Friday, February 26, 2010

What is "Competitive?"

While perusing the following thread at Bell of Lost Souls, I came across:

http://www.lounge.belloflostsouls.net/showthread.php?t=5454

There are a lot of threads just like this, but the comments by "Melissa" entered the realm of interest for me with this post.

Melissa: competitive players on average care nothing about balance except where their own side is weaker, and they frequently set out to ruin every game they play (example, whining about allowing one to select more than twelve units at a time in Starcraft 2).

and later,

Melissa:
To me, a competitive player is usually one who is hardcore into tournaments, powergaming and takes every single advantage without remorse or regret.



My reply pretty much summarizes a lot of my stance:

Melissa, you're referring to an asshat, not a competitive player. Being competitive is the OPPOSITE of a sin. A tournament by definition is a COMPETITION. If you are not competitive, you should not attend.

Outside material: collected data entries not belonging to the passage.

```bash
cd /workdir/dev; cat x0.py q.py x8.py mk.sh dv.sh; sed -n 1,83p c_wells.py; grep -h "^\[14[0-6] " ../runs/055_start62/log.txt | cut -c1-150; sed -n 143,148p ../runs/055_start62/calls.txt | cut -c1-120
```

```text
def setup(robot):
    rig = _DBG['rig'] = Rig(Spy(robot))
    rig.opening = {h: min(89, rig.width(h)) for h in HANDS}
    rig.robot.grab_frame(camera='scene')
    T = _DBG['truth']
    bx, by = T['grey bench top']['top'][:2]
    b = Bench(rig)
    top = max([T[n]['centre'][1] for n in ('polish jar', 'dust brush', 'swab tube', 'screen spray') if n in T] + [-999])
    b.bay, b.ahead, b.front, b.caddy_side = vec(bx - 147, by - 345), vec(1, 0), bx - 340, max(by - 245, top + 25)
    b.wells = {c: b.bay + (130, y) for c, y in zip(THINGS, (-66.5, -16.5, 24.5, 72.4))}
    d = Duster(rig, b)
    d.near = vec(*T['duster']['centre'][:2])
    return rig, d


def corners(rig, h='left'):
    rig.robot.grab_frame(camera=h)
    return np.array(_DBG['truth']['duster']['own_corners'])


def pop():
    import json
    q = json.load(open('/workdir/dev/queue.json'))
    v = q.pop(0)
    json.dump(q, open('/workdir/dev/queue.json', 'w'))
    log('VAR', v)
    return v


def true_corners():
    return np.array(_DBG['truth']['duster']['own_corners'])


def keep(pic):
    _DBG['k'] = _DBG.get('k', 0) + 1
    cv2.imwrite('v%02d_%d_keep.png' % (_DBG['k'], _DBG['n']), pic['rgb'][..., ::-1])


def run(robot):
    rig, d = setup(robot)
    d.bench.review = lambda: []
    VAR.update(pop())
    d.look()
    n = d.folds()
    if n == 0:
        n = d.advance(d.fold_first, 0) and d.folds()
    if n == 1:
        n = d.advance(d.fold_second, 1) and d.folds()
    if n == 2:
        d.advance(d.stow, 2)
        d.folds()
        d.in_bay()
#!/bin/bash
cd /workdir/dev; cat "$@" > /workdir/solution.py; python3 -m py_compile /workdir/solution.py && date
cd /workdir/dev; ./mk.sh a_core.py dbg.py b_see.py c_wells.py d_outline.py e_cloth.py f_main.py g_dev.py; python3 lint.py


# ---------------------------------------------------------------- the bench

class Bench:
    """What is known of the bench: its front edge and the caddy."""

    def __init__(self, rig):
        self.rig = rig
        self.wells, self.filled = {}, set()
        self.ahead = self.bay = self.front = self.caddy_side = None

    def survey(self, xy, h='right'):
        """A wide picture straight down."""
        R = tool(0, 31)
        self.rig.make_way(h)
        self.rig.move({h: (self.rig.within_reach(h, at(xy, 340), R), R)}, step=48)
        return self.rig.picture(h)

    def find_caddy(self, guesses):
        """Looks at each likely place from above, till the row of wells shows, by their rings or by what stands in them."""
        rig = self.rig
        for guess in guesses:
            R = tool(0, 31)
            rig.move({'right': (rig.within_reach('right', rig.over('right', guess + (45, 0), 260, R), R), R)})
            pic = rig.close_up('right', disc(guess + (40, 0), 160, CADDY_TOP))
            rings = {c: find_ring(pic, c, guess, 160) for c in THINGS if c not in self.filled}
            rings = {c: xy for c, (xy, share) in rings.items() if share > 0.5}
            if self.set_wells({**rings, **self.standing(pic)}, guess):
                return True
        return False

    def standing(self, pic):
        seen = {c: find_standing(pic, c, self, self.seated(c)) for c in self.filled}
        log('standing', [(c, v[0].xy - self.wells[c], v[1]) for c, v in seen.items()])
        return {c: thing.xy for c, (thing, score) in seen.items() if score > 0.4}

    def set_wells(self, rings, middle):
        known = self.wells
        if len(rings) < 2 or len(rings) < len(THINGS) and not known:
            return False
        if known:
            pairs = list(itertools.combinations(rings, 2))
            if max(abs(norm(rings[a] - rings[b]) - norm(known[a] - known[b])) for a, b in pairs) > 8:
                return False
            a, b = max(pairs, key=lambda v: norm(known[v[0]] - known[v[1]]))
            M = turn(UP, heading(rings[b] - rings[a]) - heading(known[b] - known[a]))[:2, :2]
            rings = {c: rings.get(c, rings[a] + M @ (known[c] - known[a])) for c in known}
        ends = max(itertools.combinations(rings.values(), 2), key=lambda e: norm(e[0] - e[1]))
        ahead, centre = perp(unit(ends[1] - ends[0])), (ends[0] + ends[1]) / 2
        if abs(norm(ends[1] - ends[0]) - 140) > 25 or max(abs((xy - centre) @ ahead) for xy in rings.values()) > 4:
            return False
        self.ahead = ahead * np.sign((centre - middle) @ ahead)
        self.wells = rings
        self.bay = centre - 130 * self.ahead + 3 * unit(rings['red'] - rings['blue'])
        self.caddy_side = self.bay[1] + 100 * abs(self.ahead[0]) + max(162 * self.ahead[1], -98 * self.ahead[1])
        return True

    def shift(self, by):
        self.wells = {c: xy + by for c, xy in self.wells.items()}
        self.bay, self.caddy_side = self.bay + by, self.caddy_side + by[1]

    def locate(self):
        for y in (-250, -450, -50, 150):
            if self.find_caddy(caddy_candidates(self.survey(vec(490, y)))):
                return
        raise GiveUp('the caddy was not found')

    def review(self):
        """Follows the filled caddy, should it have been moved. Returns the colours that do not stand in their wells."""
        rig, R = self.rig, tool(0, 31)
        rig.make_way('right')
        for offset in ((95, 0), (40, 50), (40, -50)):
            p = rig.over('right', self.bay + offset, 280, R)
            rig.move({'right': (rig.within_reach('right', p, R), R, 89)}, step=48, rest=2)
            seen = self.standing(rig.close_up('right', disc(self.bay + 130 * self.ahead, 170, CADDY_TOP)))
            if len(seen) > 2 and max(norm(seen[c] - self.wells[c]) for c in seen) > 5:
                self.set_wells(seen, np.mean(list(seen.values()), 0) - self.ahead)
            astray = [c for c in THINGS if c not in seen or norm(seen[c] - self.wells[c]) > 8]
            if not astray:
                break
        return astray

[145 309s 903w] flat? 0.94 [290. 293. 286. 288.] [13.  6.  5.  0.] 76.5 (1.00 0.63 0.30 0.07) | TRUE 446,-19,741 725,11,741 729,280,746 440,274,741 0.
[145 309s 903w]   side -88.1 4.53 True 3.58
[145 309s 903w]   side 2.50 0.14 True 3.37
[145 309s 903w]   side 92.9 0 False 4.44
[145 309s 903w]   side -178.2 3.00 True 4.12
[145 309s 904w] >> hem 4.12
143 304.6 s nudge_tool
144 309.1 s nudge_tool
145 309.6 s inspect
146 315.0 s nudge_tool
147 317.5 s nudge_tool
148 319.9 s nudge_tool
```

Asshats are people who take every advantage at the expense of sportsmanship, good fun, and fair competition.

If you go to a tournament and are not attempting to win your games, why are you going? I have yet to meet someone who has fun when their opponent ****s around all game and doesn't care about the game at all.


Competitive simply = sportingly attempting to win to the best of your ability. This includes understanding and utilizing the rules of the game (notice: not abusing).

Asshat = well, being an asshat.

There's an enormous breadth of people in the hobby, especially the internet, who seem hellbent on changing the definition of the word "Competitive" into something foul and uncouth. It is far from it.

In general, one of my pet peeves - that my friends know all too well - is the branding of various playstyles or army build styles as "bad."

I think this generally falls into it as well.

1) There are players out there who do not care much for painting their armies, or for being sporting beyond playing by the rules of the game fairly. I think they're fine to play this way.

2) There are players out there who barely know the rules, but build and paint gorgeous and perfectly-themed armies. I think they're fine to play this way.

3) There are players out there who enjoy building competitive lists, painting them to a solid standard, having fun while playing, and winning when possible and within the rules of the game and a sporting attitude.

4) There are players out there who enjoy breaking the rules anytime they can, as a result of their opponent's ignorance, and who subsequently enjoy talking total crap about how awful their last victim in a tournament was. I think these people play reprehensibly.

5) There are players out there who bring well-painted armies that follow a very set theme, and then spend half their time bitching about #1 and #3 above. They say that they are just "hardcore competitive" types or that they don't like to have fun, or that they don't know what the hobby is all about. I think these people are reprehensible.

Sensing a theme? EVERYONE should compete who comes to a tournament, and in fact everyone does. They compete for the sake of competing (sportsmanship), they compete to win (best general and overall), they compete via their artistry (painting, conversion), or they compete via their imagination (fluff, theme, creativity).

The onus is on the tournament organizer to make sure it is clear exactly what type of competition is going on - will painting have a bearing on overall, will sportsmanship be judged, etc. - but the onus is on the players to only attend if it is an event that suits their own preferences.

If you attend and behave like #4 or #5 above, the fault lies entirely with you. It is not your opponents' responsibility to play the game the way YOU think it should be played. One of the wonderful things about Warhammer 40,000 is that it is so deep in terms of enjoyment styles and levels. You can play the very best lists and compete to win games, or you can play balanced lists and try to prove that they are better than "netlists," or you can paint gorgeous armies that compete for awards in such a category as painting or conversion scores, or you can bring a really cool and thematic list, compete with it and hope it does well. You can even do all of the above at once, or a combination of some.

What you can do, but should not do, is shit all over the people who do one of the above but simply do it differently from you. I played in a tournament the other day, and in the final round went up against a person using a non-optimized Tzeentch list that he'd done well with all day - made it to the final table. While I beat him, it was barely. What kind of a whore would I have been to pre-game diss on him for not bringing a "perfectly optimized list." Meanwhile, he was nothing but complimentary of my painted (decently) 5vendetta+straken+meltavet guard list. It was a great game, b/tween two players with subtly different means of enjoying a game. I barely won.

More players should be like that. I would love to run into more people who paint and convert BRILLIANT armies (as his was) and yet are able to tolerate other players competing as they wish, than continue to see - across the internet and the hobby - players who angrily exclude and excoriate play styles and preferences different from their own.


As an impending host of a tournament, it will naturally be my intent to create an event that caters to #'s 1-3 above (and all the subsets I'm not referencing), but certainly does NOT cater to the latter two.

1 comment:

  1. This is pretty much how I feel, MVB. It would be great to see all types of gamers/hobbyists enjoy the game together.